Роль белка P53 в атм- и парп-зависимых путях репарации повреждений ДНК, вызванных ингибитором топоизомеразы II типа

Цель. Изучение механизмов генотоксического действия доксорубицина в условиях ингибирования поли-(АДФ-рибоза)-полимеразы (ПАРП) и АТМ-киназы (от англ. Ataxia Telangiectasia Mutated) в клеточных линиях с различным р53-статусом. Методы. Исследование проводили на фибробластах человека линий BJ и BJp53DD, культивированных в среде DMEM с добавлением эмбриональной телячьей сыворотки, L-глутамина и антибиотиков. Ингибирования активности ПАРП и АТМ-киназы достигали добавлением синтетических ингибиторов Nu1025 и Ku55933 соответственно. Для индукции повреждений дезоксирибонуклеиновой кислоты (ДНК) использовали химиопрепарат доксорубицин. Анализ жизнеспособности клеток производили с помощью MTS-теста. Экспрессию белков системы репарации и маркёров апоптоза оценивали методом иммуноблоттинга. Распределение клеток по фазам клеточного цикла производили методом проточной цитометрии. Результаты.
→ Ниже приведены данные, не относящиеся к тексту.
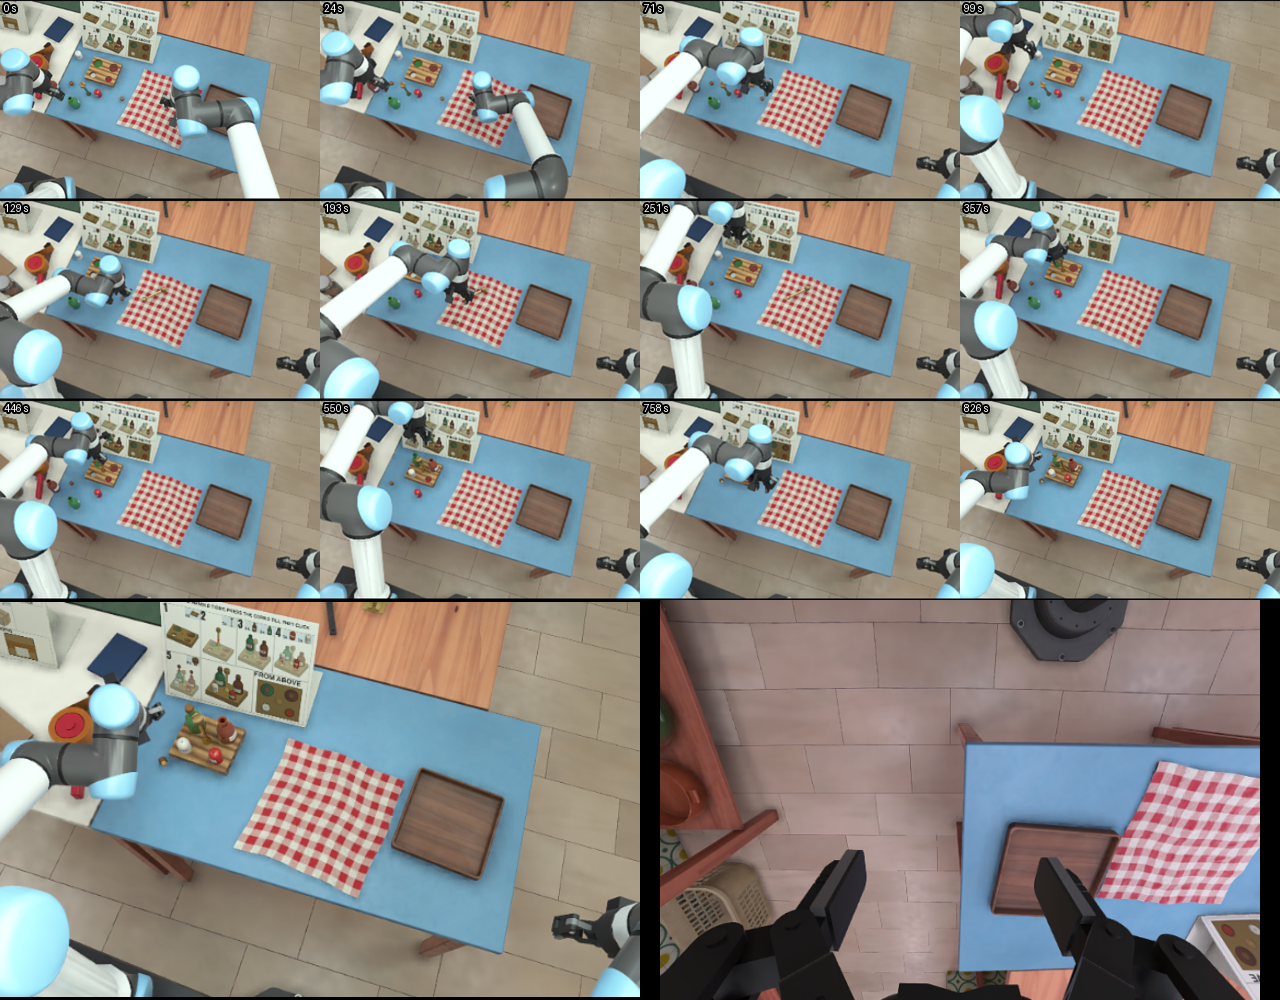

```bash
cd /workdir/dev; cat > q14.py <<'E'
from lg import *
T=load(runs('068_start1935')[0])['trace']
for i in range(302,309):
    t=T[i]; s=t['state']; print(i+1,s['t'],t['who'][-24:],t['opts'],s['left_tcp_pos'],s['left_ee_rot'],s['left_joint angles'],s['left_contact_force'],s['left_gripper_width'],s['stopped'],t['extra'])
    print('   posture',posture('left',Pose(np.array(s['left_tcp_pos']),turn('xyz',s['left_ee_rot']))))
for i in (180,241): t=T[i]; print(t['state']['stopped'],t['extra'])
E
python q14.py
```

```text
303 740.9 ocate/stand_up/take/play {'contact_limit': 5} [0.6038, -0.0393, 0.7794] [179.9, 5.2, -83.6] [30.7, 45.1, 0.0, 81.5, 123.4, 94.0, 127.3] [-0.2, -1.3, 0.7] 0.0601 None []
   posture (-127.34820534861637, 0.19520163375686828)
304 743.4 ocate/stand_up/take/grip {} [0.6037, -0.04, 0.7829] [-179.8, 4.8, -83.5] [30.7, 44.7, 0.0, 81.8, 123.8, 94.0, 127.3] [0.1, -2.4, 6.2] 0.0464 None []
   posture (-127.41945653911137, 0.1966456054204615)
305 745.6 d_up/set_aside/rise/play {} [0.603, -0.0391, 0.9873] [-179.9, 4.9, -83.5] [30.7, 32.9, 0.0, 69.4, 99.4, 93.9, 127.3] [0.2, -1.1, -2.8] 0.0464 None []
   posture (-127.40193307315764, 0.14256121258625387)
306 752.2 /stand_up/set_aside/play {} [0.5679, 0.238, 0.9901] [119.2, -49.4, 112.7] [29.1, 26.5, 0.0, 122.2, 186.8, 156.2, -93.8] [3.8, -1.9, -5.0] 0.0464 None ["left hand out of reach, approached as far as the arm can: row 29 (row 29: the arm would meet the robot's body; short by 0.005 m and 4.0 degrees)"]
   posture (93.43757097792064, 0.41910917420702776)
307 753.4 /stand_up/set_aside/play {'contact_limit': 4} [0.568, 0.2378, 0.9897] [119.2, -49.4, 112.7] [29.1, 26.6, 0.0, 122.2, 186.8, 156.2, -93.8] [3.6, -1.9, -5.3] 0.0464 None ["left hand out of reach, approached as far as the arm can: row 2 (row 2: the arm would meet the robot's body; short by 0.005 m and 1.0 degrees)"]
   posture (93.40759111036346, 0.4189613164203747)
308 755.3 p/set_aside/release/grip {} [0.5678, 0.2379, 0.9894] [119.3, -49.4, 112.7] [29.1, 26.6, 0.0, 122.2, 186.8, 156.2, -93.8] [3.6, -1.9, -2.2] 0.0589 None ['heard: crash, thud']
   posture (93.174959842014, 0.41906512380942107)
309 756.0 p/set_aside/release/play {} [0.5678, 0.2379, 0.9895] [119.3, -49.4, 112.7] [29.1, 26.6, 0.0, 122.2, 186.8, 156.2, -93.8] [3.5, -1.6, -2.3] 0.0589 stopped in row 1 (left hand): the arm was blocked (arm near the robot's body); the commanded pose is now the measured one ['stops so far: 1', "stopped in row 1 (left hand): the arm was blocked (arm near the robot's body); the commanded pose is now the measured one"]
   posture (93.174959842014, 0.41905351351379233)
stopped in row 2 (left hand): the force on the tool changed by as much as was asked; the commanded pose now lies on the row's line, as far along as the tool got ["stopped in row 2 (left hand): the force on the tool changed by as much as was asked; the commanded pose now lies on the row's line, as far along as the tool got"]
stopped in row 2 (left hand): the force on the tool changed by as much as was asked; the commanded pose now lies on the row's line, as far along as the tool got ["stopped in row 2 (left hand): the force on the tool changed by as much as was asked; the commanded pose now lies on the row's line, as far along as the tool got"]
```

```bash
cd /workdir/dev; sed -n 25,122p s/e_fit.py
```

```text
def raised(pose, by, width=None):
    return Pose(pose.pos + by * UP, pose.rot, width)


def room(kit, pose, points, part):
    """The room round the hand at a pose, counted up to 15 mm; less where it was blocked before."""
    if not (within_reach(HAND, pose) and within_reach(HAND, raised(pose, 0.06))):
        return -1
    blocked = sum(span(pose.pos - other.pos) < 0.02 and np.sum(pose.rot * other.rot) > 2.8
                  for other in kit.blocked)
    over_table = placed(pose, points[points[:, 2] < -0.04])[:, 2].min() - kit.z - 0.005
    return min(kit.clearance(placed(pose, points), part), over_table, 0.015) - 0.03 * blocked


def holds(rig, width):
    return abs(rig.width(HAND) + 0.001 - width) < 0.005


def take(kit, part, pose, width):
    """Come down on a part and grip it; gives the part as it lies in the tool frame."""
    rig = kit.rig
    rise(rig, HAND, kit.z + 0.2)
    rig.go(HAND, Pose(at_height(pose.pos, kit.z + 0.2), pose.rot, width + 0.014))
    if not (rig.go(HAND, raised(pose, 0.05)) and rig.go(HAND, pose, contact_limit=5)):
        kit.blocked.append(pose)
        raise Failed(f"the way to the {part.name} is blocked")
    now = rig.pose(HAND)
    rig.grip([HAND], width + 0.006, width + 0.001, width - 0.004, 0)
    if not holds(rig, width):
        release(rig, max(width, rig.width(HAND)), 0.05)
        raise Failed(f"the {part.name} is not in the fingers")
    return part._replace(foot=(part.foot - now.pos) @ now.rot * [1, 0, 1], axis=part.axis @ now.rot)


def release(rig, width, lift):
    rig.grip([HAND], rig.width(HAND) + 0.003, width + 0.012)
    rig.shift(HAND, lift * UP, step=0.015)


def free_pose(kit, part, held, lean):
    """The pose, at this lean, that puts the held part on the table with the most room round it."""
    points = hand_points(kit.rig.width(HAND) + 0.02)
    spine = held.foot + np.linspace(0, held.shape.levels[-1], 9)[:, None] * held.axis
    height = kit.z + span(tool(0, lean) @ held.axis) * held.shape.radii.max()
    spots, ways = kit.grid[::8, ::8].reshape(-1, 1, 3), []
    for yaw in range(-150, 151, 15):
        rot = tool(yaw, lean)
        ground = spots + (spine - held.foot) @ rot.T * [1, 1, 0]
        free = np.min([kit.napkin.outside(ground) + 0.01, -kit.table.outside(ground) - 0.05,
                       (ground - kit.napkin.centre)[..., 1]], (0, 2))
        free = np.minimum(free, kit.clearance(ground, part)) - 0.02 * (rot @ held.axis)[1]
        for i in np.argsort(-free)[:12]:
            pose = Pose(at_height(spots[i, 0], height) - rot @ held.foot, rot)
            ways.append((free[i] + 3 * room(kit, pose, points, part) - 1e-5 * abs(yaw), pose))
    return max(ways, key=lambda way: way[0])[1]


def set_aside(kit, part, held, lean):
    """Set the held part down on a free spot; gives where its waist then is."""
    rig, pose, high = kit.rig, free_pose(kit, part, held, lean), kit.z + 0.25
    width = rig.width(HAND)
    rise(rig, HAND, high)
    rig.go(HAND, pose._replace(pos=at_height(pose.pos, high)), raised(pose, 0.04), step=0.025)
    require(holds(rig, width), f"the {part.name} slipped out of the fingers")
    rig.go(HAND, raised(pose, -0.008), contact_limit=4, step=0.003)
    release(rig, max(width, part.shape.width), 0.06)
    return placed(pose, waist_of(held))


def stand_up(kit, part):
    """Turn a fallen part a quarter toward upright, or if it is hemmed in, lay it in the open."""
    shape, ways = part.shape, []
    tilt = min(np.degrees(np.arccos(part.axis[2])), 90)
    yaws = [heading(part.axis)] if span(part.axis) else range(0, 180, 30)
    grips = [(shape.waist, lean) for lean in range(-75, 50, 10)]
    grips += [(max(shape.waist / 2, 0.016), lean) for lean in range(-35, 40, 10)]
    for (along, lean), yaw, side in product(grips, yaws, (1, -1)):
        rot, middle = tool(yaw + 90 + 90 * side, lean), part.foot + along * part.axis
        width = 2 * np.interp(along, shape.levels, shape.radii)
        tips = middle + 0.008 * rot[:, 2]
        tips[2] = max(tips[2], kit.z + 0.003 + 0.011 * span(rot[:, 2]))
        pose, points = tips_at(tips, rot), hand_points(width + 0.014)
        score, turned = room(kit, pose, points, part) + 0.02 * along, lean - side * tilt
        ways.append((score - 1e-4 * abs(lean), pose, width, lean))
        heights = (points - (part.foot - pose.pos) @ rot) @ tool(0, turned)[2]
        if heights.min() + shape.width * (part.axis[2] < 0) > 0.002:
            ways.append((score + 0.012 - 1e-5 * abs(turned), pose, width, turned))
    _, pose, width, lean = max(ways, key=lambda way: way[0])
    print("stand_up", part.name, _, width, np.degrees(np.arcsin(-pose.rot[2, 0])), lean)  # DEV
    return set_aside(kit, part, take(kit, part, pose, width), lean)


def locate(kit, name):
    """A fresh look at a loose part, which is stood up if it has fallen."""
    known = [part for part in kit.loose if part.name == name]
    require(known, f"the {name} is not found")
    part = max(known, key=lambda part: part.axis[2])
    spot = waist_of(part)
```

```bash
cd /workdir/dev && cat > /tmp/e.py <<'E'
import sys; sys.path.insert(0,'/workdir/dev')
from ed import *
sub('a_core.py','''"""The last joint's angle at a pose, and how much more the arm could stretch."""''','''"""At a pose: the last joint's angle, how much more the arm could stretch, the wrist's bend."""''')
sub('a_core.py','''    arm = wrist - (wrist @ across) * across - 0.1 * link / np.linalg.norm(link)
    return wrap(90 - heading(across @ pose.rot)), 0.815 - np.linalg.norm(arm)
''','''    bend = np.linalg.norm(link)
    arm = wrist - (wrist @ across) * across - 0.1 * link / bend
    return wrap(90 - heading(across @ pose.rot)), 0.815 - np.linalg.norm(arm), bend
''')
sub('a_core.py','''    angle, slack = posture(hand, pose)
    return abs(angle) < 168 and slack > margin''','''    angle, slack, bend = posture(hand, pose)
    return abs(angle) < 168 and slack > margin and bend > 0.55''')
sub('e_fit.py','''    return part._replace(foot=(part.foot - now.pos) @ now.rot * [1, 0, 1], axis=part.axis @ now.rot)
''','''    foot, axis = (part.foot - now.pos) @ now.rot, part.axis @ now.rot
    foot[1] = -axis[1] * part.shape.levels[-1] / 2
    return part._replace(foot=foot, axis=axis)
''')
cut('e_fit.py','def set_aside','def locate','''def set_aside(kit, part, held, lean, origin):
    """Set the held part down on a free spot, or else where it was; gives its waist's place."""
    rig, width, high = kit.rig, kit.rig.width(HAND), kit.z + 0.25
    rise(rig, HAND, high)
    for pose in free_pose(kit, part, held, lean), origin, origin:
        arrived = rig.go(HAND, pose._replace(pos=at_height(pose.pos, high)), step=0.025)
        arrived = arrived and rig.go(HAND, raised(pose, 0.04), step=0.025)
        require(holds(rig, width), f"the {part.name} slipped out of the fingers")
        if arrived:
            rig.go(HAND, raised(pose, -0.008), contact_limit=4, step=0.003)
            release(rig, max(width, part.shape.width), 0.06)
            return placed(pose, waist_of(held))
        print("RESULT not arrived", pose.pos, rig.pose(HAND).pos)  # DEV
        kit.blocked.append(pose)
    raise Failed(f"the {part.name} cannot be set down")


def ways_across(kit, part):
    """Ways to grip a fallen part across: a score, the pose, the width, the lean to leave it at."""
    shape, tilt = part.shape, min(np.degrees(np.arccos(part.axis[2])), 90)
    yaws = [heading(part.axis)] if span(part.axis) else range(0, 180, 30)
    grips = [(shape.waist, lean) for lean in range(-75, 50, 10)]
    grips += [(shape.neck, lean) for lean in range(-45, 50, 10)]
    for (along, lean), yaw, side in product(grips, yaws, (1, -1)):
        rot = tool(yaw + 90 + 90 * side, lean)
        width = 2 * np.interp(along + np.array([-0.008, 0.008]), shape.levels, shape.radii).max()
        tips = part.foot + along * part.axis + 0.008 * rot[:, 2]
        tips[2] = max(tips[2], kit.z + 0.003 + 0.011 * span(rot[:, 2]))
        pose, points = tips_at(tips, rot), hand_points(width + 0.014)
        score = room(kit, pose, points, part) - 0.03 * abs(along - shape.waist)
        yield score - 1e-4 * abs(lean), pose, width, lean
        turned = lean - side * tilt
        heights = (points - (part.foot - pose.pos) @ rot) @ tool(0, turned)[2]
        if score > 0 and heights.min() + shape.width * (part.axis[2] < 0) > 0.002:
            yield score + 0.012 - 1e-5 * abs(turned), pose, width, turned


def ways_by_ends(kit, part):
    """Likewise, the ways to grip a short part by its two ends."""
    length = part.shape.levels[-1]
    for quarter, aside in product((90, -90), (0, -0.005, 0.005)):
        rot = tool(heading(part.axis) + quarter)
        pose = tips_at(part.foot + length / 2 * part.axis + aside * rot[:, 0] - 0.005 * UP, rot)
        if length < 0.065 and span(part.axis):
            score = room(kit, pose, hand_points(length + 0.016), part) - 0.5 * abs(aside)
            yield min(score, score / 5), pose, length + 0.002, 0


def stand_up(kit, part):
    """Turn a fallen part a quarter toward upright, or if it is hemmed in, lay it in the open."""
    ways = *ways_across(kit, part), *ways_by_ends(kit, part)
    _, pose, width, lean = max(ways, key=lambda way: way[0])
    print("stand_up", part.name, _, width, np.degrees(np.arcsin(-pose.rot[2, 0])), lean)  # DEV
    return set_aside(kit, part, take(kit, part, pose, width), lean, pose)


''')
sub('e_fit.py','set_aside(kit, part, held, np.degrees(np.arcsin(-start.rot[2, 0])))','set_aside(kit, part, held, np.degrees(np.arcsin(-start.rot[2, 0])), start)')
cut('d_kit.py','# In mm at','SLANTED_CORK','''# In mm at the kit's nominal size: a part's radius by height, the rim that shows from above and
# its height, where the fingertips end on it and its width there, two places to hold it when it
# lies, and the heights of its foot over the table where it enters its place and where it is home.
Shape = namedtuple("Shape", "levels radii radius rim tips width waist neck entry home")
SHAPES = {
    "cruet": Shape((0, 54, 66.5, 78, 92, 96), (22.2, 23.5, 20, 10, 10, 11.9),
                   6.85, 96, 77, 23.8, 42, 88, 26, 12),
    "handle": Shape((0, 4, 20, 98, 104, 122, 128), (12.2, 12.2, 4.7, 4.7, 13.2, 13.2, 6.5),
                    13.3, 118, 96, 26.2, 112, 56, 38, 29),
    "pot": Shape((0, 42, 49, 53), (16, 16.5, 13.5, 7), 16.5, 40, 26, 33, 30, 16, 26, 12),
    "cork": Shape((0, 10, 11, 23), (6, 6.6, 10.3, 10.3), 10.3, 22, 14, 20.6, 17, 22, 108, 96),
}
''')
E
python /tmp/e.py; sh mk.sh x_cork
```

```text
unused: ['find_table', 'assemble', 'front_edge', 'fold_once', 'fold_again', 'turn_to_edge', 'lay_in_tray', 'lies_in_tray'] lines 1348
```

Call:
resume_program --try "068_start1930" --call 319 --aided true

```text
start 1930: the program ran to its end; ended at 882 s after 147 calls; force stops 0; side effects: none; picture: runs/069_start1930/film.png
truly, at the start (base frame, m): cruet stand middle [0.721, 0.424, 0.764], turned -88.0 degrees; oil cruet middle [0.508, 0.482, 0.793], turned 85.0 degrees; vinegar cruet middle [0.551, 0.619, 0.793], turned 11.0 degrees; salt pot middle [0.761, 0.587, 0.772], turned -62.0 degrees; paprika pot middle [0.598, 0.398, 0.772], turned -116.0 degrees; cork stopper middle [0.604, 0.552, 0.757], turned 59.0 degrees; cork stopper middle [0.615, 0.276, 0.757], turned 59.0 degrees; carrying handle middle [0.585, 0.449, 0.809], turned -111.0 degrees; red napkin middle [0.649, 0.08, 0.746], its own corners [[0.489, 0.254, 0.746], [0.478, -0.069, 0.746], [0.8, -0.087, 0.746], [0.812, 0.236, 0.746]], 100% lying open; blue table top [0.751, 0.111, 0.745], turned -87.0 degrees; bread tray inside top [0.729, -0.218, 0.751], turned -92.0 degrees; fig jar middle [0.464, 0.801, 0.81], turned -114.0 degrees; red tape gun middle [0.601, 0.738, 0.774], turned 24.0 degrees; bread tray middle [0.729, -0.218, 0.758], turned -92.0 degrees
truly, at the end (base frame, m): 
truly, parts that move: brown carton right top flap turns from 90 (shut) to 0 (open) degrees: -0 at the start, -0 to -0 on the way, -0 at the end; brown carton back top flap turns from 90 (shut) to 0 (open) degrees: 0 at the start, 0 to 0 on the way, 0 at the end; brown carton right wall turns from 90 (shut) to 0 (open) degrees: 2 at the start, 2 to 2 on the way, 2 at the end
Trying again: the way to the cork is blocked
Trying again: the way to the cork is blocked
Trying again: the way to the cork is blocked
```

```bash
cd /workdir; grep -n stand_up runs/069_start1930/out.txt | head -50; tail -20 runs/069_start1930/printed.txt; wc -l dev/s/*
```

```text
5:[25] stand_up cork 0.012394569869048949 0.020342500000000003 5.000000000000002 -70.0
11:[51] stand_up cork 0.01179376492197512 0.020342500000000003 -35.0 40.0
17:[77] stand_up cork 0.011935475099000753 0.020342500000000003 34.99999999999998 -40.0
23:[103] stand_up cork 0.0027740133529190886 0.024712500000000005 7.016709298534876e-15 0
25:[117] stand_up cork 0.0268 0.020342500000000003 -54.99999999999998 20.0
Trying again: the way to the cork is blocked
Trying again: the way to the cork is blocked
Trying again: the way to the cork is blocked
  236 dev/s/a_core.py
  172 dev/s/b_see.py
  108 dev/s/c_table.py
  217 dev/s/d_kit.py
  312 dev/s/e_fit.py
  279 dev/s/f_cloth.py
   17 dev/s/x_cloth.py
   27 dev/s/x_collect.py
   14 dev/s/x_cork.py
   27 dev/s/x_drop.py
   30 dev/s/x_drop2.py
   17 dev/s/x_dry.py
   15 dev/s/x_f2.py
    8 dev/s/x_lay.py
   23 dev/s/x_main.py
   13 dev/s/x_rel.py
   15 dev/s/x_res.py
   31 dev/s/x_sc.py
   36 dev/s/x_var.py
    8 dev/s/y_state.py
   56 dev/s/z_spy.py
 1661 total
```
Внесение в культуру клеток линии BJ р53DD ингибиторов активности ПАРП и AТМ-киназы приводило к значимому снижению количества жизнеспособных клеток на фоне индукции повреждений ДНК, вызываемых доксорубицином. Гибель клеток в данных образцах происходит по механизму апоптоза, что было подтверждено увеличением количества гиподиплоидных клеток и увеличением экспрессии расщеплённых форм ПАРП-1 и каспазы-3. Вышеописанные эффекты ингибитора топоизомеразы II типа доксорубицина были достоверно выше в фибробластах линии BJ с нефункциональным белком р53 (р53DD) по сравнению с обычными фибробластами человека линии BJ. Вывод. В условиях несостоятельности р53-зависимых механизмов регуляции клеточного цикла в фибробластах человека BJ p53DD ингибирование активности ПАРП и АТМ-киназы приводит к усилению гибели клеток по механизму апоптоза, вызванного действием доксорубицина.